Feedback: tchipangura@standard.co.zw

5 Responses to Mugabe must be allowed to go home and rest

  1. Musona August 3, 2014 at 9:28 pm #

    What a load of garbage from Tangai Chipangura. He writes “There is no doubt that President Mugabe has individually contributed invaluably towards the independence and well-being of Zimbabwe”.
    Mugabe inherited the second most prosperous economy in Africa from Muzorewa who had inherited from Ian Smith. The truth is we blacks were already well up before we voted Mugabe into power in 1980. You, Tangai, are probably too young to know these facts. Our standard of living was far much better than all other blacks in all African countries.
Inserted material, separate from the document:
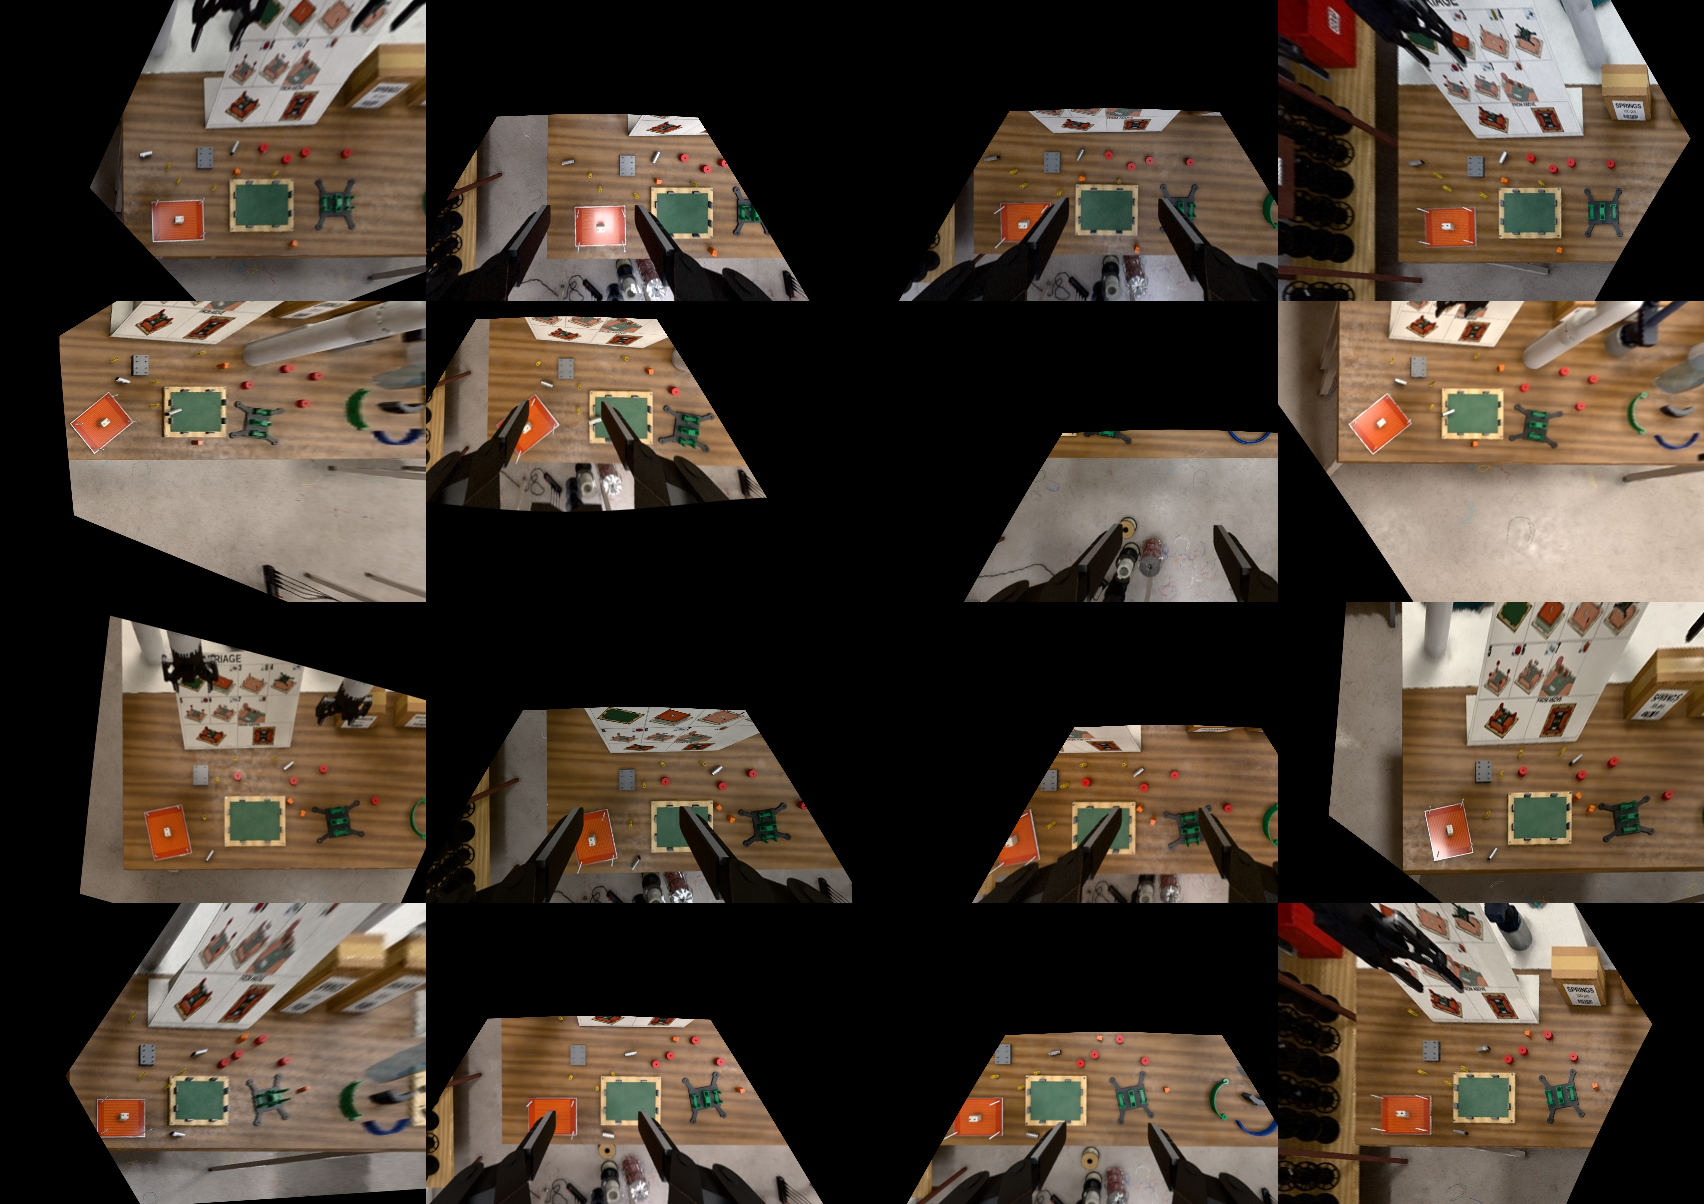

I don’t know why you are giving credit to Mugabe? For doing what? Being voted into power by us?
    There is a saying that you can tell the backwardness of a country by the way the people revere their leaders for no apparent reason. You write as if Mugabe waved some magic wand and we were somehow released from some imaginary “prison”. we all looked forward to black rule, which by the way started in 1979 with Muzorewa, but it turned out to be no big deal. The day still remained at 24 hours. If you had experienced life as a working adult in Rhodesia, and moved over to Zimbabwe then you know there was no big deal. The reason why we are were we are is because of you young generation who imagine things and write about things you never experienced as working adults, heaping praise on the likes of Mugabe for no apparent reason. When we ask you what changed from Rhodesia to Zimbabwe we get some very stupid answers like – black education received less funding that white schools – was inferior! Yet thousands of blacks managed to go to University in Rhodesia! Some do not realise that there was no single school in this land and it was the colonialists who introduced education. Looking a gift horse in the mouth.

    • abused August 12, 2014 at 9:05 am #

      You’re spot on Musona. There is no need really to shower Mugabe with all the praises He does not deserve even an iota of it. He usurped the leadership of the struggle to begin with. And then presided over the demise of everything in Zimbabwe literally. Plundering maiming and killing. The so called liberation struggle was a shear and unnecessary loss of innocent lives all for nothing

  2. Musona August 3, 2014 at 9:30 pm #

    One sentence should read, “When we ask you what changed from Rhodesia to Zimbabwe we get some very stupid answers like – black education received less funding than white schools – was inferior!”

  3. Leroy August 6, 2014 at 5:13 pm #

    Sometime in october some people will demand that grace be vice president…..just watch this space.